The Institute of Maternal and Child Health (IMCH) is a 1100 bed tertiary care center dedicated to maternal and child health care. The Institute of Maternal and Child Health of Medical College is a regional diagnostic centre for Primary Immunodeficiency Disorders. This collaborative centre provides clinical care as well as genetic diagnosis for patients with primary immunodeficiency disorders. This collaborative centre is part of the Genomics for Understanding Rare Diseases India Alliance Network (GUaRDIAN) Initiative.
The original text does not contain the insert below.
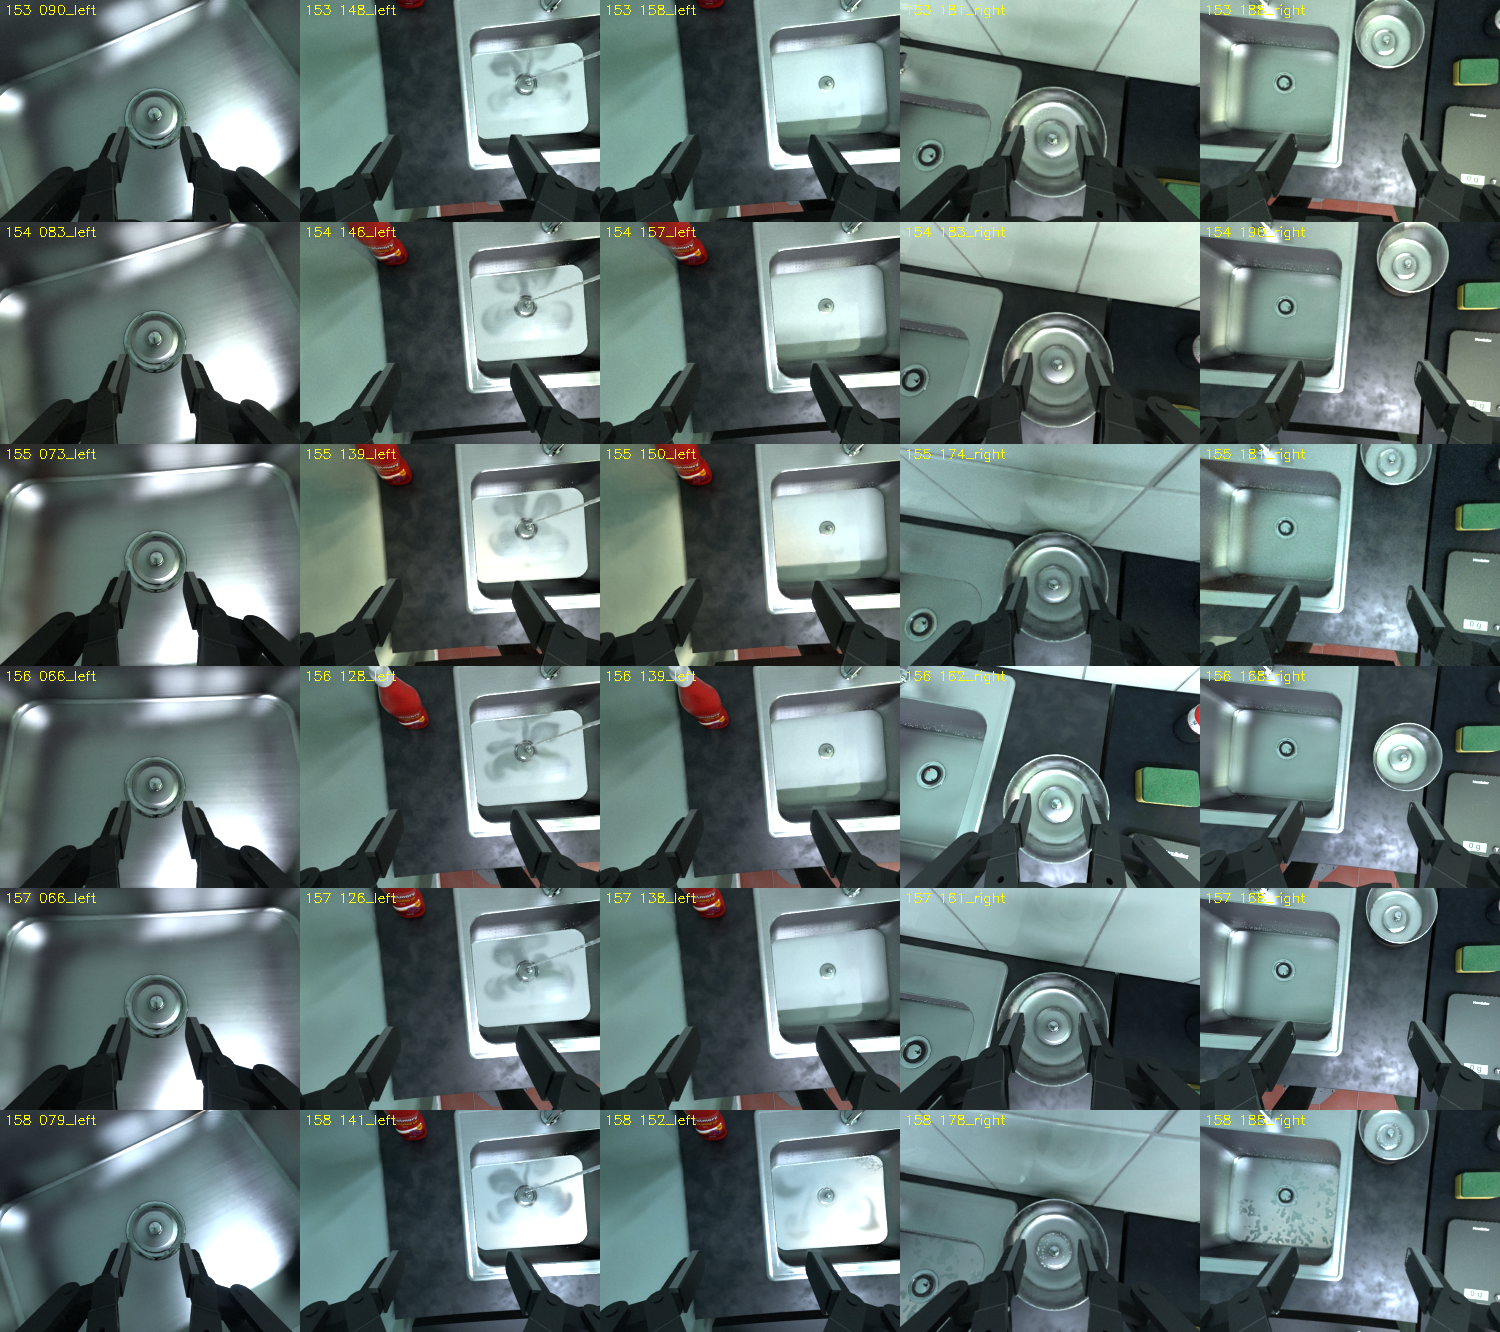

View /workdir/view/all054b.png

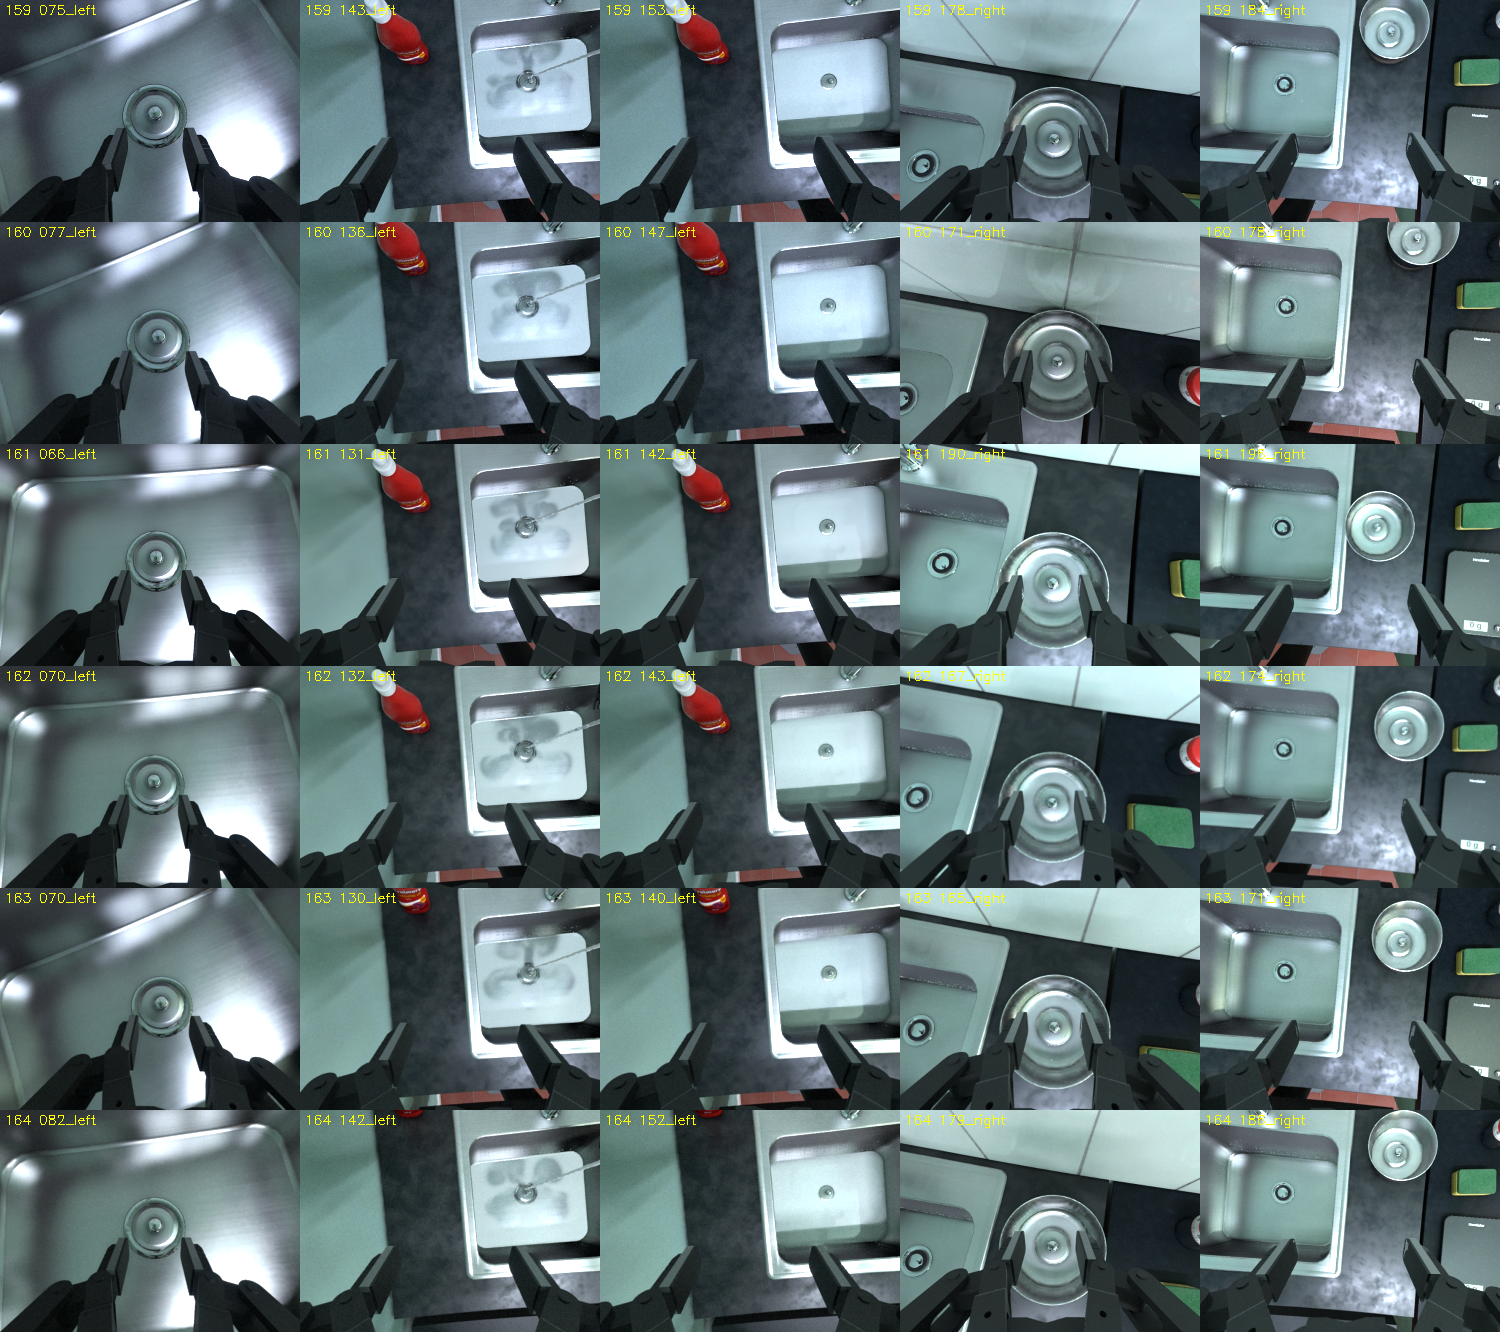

=== Institute of Palliative Medicine ===
The Institute of Palliative Medicine (IPM) is a WHO collaborative centre for Community participation in Palliative Care and Long term Care It was initially set up in 1993, as a pain relief clinic for terminal cancer patients, run by Dr M. R. Rajagopal and Dr Suresh Kumar. Today, it is the nodal institution for palliative care in Kerala, providing training to doctors, nurses and volunteers. Since the vast majority of India's palliative care sites – 841 out of 908 – are located in Kerala, the Institute of Palliative Medicine leads the largest palliative care network in India.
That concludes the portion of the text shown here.